News Seagate claims hard drives are more environmentally friendly than SSDs

Don't believe it for a femtosecond, and actually really don't care.
So what exactly is the problem, first that chips use a lot of processing to be built, OK, but surely so do all the components in modern high-capacity HDDs. And I gather some of the newer SSDs run hot, even idle hot? Do they really burn more power than HDDs? I would not have thunk so.
 
I'm not entirely sure who this PR piece is aimed at.
Data storage is a necessity in this age, so while it's nice they consider the total carbon emissions, it doesn't really matter because we can't live without it.
And it's not like SSDs, optical, and Tape can replace HDDs 1:1 right now. There is a well defined cost limit, desired performance, and data retention period between the various formats.

We can talk about carbon emissions of HDDs or SSDs if they reach cost parity (which they kind of did in the 2.5" format a few years ago).

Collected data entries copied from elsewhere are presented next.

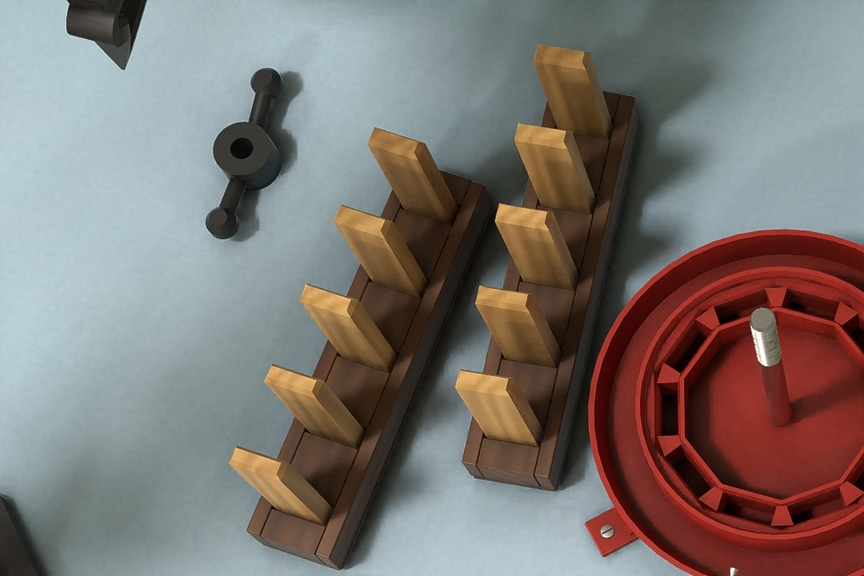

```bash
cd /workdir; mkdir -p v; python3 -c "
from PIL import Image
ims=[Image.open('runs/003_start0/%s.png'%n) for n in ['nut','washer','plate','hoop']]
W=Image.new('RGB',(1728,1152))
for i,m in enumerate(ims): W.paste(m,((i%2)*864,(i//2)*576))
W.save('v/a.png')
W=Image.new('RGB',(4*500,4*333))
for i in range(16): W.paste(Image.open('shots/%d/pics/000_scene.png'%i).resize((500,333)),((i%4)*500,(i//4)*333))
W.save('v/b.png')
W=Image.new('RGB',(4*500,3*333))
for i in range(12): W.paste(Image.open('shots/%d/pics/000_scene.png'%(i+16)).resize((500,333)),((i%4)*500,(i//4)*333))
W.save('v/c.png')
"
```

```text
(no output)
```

It's almost as if they tried to compare their carbon emissions against WD and that other company... Toshiba? and it turned out they had no advantage.
 
I suspect that the thing that makes this claim work is that it takes many SSDs to match the TB capacity of one (36TB) HDD.
So, whereas one SSD is more power efficient than one HDD,
it is possible that combining many SSDs (to reach 36TB) will have a larger power (and manufacturing) requirement than one (36TB) HDD.
 
The most important part I think is this (directly from the Seagate report):
These numbers reflect Seagate’s analysis based on the following products:

  • Linear tape-open (LTO) 9 tape drive + 1 media: LTO Ultrium
  • Hard drive: Seagate 30TB Mozaic 3+™
  • Generic data center SSD: 30.72TB
The HDD figures are a complete estimate and the SSD figures are not only estimated, but based on a methodology which used data from system OEMs and the largest SSD in that data is a 3.84TB enterprise drive.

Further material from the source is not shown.